Just back from Anna Karenina at the dusty local cinema where a tramp once tried to pick me up. Can a long novel of internal richness ever really be rendered in two dimensions? It was odd that the most memorable visual moment in the book, when Levin glimpses Kitty through her carriage window, was conveyed in dialogue. But there was much to enjoy. And no dosser made a move on me, though there was a man whose feet over the seats shook the whole row at ten-second intervals while he ate 14 bags of Doritos. More of a Turgenev man perhaps.

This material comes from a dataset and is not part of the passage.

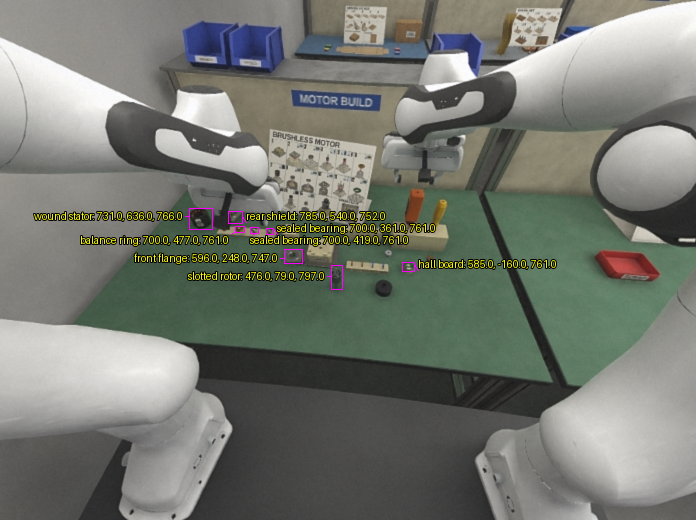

I had a Sophie’s Choice on the last Saturday of the Olympic Games. Through the ballot, I had got two tickets for the athletics, but could not decide which of my three children to take. The youngest showed least interest, so it was down to two. I could not split them, so in the end I let them both go and watched on television. I thought this might guarantee that the children would be nice to me for the rest of my life. Some minutes after Mo Farah’s win, when my heart rate had returned to something almost human, I texted my daughter: ‘Who’s the best father in the world?’ Ding! ‘Homer Simpson?’

Being a pedant is exhausting. It’s hard to press on with a book that thinks to ‘beg the question’ means to ‘raise the question’ or that schizophrenia, far from being a frighteningly coherent psychosis, is a state of mild indecision. One’s only consolation is to feel alone: bonkers, but unique. I was thus annoyed, after I had pointed out in August that the expected government reshuffle was not a reshuffle at all, but merely a shuffle, to hear on the Today programme last week that Twitter was abuzz with others sharing just this thought.

As the pedants’ pedant, though, I feel I should point out that it was not actually a shuffle either. It was in fact a Cabinet partial discard and re-deal… Hmm. Catchy.